Article 83 mandates that the following assumptions apply in any standard formula scenario-based module or sub-module calculation: * The risk margin does not change. * Deferred tax assets and liabilities do not change. * Future discretionary benefits do not change. * Management actions during the scenario are not reflected.

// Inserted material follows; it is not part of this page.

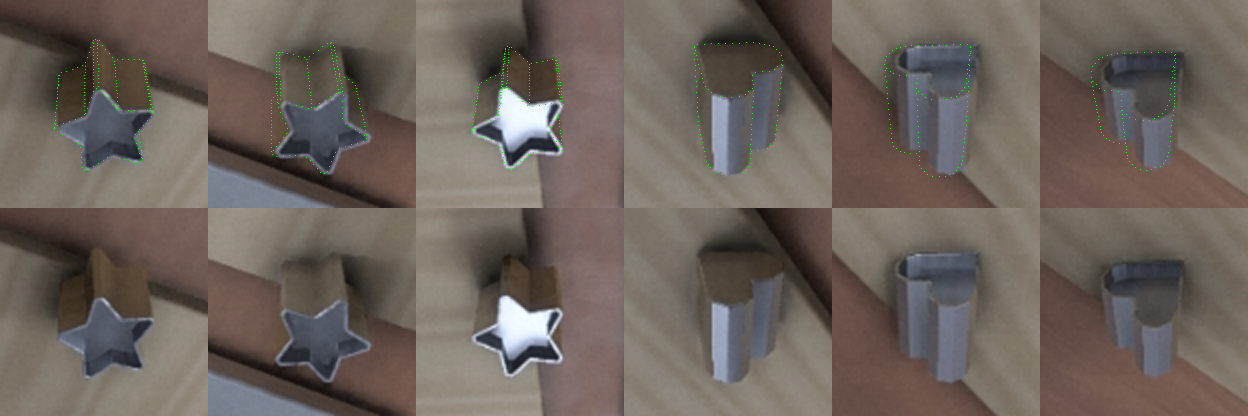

This page does not model any liability-side response, Article 84 look-through, infrastructure qualification, strategic-equity evidence, long-term-equity eligibility, or equity-risk aggregation. The input exposure should already be the qualifying infrastructure equity amount that remains after strategic and long-term equity branches have been carved out.

Input Terms

  • Qualifying Infrastructure Project Equity Exposure: The value of qualifying infrastructure equity exposure that should receive the standard infrastructure project equity shock.[2][1]
  • Infrastructure Equity Base Shock Factor: The Article 169 base shock for qualifying infrastructure project equity exposure, defaulting to 30%.[1]
  • Infrastructure Equity SA Multiplier: The Article 169 multiplier applied to the symmetric adjustment for qualifying infrastructure project equity exposure, defaulting to 0.77.[1]
  • Symmetric Adjustment: The Article 172 symmetric adjustment, expressed in percentage points and supported by official EIOPA technical information for the reporting date.[4]

Technical Rationale

The Article 169 qualifying infrastructure project branch keeps infrastructure qualification and symmetric-adjustment scaling visible because both affect whether the preferential calibration is available. The regulatory defaults produce a lower base shock than ordinary Type 2 equity, but only for exposure that remains after strategic and long-term equity branches have been excluded.

Important Notes

  • Qualification not modelled here: This page assumes the exposure has already been confirmed as qualifying infrastructure project equity.
  • Symmetric adjustment source: The Article 172 value should be supported by official EIOPA technical information for the reporting date.
  • Preferential branches excluded: Strategic and long-term equity infrastructure exposures use the 22% preferential branch instead of this standard infrastructure shock.
  • Branch boundary: This page does not model any liability-side response and is not a complete equity SCR calculation by itself.
  • Reporting: The displayed result is intended to support the corresponding equity-risk component for the S.25.01.01 standard-formula reporting view.[5]

Sources

  1. Delegated Regulation (EU) 2015/35 - Art. 169 (Standard equity risk sub-module) - EIOPA
  2. Delegated Regulation (EU) 2015/35 - Art. 168 (Equity risk: general provisions) - EIOPA
  3. Directive 2009/138/EC - Art. 87 (Own funds) - EIOPA
  4. Delegated Regulation (EU) 2015/35 - Art. 172 (Symmetric adjustment of the equity capital charge) - EIOPA
  5. Commission Implementing Regulation (EU) 2023/894 - QRT S.25.01.01 (SCR standard formula) - EUR-Lex

Default values are illustrative sample inputs for navigation, training, and QA. Replace them with controlled data before using the result in capital analysis, governance, or reporting decisions.